Suatu siang, aku menyeret kursi itu ke luar dari rumahku. Di halaman rumah, sejenak kupandang ia berkilau. Ternyata, dia cukup berkharisma saat diselubungi matahari yang sedang bersinar lembut seperti serbuk bunga kemangi. Tapi, aku tak ingin lama-lama peduli. Kutinggalkan kursi itu sendirian di pekarangan. Aku pergi ke dapur, mengambil alat-alat yang kubutuhkan untuk menyelenggarakan upacara pembakaran. Dari jendela dapur, sekilas kusaksikan kursi itu seperti menyerap begitu banyak energi dari matahari. Saat itu, ia amat menakutkanku. Keringatku bercucuran. Dalam pandanganku, kursi itu bagai endapan teror yang mesti segera aku lenyapkan supaya seisi rumahku dapat terselamatkan, terbebas dari malapetaka pembalasan dendam si kursi yang penuh kemunafikan.
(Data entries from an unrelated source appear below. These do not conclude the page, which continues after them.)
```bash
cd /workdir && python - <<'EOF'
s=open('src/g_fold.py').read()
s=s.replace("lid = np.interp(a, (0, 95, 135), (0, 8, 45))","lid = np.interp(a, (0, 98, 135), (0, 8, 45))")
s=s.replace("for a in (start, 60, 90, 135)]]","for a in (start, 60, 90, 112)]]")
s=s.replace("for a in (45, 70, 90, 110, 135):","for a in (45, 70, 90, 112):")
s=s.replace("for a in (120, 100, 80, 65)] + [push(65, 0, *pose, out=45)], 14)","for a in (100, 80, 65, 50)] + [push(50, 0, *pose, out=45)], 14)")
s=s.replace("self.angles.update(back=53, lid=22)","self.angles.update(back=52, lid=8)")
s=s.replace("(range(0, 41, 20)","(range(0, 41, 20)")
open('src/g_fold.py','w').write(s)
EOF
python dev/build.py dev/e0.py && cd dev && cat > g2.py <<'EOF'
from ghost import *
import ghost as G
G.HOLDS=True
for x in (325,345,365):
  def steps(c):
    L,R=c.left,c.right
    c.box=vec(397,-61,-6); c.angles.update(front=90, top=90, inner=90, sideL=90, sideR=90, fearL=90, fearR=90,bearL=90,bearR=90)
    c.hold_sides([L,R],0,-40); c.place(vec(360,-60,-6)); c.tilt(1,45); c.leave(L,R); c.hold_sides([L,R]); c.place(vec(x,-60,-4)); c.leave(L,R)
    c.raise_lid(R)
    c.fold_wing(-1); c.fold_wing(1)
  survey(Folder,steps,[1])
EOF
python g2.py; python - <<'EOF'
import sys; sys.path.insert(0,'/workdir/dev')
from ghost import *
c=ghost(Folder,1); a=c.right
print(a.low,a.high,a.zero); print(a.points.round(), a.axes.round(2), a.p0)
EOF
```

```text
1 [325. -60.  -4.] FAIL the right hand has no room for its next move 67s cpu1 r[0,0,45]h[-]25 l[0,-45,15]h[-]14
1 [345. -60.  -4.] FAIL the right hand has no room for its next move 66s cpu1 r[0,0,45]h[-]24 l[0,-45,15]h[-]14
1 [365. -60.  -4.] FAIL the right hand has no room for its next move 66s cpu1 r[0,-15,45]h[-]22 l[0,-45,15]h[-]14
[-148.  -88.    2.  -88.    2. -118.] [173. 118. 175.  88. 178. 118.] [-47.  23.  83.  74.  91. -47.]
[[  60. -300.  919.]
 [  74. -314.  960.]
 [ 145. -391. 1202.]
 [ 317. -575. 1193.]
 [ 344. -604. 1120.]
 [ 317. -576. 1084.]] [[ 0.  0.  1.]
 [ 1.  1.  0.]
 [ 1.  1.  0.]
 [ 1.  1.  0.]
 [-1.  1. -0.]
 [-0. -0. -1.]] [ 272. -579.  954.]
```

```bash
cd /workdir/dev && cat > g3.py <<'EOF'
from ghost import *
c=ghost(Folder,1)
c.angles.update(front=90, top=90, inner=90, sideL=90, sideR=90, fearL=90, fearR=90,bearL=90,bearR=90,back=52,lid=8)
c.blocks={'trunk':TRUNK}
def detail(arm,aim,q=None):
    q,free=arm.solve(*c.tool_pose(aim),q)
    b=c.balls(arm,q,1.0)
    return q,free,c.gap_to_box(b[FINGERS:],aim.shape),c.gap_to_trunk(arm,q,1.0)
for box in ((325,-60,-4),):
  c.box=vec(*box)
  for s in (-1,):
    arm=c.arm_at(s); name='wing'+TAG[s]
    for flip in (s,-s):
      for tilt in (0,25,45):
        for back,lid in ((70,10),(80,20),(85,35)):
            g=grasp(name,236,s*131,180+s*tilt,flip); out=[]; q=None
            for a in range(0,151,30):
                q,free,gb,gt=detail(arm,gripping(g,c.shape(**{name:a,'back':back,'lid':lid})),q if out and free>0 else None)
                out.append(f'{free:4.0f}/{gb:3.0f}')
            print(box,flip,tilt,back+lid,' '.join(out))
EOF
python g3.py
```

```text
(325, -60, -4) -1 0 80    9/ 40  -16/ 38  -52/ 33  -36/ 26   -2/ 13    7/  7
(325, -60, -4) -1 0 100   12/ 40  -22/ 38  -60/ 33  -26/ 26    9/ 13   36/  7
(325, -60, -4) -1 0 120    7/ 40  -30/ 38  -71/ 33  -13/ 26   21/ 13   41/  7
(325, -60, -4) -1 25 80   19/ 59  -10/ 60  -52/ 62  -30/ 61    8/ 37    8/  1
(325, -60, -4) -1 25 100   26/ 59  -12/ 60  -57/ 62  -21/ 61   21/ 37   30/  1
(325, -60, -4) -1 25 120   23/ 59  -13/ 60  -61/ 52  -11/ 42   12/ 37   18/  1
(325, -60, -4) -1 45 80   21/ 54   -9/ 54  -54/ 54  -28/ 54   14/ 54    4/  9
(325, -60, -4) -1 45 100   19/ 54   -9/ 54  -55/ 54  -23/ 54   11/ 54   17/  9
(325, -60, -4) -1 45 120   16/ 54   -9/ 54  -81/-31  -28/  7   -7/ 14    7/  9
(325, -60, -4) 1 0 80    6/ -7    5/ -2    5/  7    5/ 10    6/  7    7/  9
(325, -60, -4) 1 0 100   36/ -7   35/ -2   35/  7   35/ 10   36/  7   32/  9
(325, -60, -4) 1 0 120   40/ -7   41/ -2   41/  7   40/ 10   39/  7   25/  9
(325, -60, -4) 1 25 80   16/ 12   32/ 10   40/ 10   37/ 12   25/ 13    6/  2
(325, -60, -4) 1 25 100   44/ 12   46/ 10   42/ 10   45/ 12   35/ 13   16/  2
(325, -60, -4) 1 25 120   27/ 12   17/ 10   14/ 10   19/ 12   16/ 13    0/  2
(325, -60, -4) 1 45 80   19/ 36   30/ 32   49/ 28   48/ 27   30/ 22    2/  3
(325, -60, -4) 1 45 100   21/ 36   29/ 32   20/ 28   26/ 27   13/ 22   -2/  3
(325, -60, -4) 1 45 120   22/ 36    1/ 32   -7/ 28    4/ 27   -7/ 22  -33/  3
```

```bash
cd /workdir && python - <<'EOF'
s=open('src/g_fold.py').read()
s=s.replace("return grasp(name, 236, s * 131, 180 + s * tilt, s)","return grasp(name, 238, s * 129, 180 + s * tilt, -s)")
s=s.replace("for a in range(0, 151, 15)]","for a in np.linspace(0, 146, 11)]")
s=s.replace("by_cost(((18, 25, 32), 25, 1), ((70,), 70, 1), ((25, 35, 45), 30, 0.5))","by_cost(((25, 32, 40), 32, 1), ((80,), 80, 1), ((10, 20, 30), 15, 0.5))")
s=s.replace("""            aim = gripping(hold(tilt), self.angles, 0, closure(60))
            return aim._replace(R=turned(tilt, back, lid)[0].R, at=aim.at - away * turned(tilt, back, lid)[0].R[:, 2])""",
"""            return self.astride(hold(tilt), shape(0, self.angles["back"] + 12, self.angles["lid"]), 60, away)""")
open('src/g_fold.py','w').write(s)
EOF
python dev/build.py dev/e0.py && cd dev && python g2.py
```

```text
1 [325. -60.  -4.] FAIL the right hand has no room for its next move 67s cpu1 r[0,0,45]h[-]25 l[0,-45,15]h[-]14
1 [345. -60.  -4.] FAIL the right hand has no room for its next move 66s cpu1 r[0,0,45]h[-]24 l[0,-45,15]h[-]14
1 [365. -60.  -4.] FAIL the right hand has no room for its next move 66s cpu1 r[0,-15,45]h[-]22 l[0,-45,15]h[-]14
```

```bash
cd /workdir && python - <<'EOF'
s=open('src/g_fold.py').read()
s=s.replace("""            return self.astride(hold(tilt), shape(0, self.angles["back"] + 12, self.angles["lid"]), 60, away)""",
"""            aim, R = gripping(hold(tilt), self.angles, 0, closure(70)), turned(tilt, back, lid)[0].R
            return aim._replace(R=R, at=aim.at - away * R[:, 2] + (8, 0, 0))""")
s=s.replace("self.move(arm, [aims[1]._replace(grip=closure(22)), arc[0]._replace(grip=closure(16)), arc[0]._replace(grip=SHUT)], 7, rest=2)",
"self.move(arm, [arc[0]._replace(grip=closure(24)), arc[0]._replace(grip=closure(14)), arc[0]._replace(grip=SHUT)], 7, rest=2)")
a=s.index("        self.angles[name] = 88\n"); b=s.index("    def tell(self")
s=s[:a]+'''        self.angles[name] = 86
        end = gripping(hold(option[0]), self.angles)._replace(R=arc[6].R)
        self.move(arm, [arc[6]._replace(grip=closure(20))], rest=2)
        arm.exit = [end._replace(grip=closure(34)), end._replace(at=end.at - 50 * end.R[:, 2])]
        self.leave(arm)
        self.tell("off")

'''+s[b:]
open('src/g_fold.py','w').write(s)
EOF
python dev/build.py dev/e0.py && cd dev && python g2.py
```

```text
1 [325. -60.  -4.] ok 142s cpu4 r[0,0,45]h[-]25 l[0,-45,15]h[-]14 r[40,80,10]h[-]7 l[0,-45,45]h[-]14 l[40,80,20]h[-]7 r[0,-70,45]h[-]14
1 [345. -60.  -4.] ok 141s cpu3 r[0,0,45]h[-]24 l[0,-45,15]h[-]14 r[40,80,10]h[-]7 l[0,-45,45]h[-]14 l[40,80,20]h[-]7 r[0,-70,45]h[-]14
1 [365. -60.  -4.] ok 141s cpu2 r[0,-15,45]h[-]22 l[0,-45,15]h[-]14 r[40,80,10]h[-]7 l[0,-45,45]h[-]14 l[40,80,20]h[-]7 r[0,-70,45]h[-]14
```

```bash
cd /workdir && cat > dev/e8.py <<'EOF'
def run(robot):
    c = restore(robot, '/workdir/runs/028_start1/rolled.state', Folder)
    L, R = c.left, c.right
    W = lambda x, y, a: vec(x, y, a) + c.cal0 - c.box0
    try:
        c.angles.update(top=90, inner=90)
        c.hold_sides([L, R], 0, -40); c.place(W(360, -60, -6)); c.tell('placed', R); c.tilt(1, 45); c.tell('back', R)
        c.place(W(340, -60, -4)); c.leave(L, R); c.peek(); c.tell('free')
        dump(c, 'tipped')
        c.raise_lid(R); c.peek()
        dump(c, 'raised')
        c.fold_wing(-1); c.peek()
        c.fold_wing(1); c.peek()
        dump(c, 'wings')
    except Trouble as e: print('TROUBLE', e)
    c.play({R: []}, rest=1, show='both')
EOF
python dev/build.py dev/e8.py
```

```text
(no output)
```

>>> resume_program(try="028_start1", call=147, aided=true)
Aku tak dapat ditipu oleh kursi yang munafik. Di mataku, sekejap, mengambang jelas sejumlah peristiwa yang telah aku, keluargaku, dan kucing yang menetap di rumahku, lalui bersama kursi itu. Keheningannya saat menerima ludahku, kepasrahannya menerima kotoran yang dibaringkan kucing pada dirinya.
Kesabarannya menerima makian ibuku, penghayatannya terhadap tendangan kakak dan kentut adikku. Sikap senyap yang ditunjukkannya itu adalah suatu kesengajaan, kepura-puraan, yang tak lain-tak bukan memiliki tujuan agar kami lupa, agar kami terperdaya, agar kesadaran kami bahwa ia sesungguhnya telah membalaskan dendam, pupus karena pesona ketenangannya.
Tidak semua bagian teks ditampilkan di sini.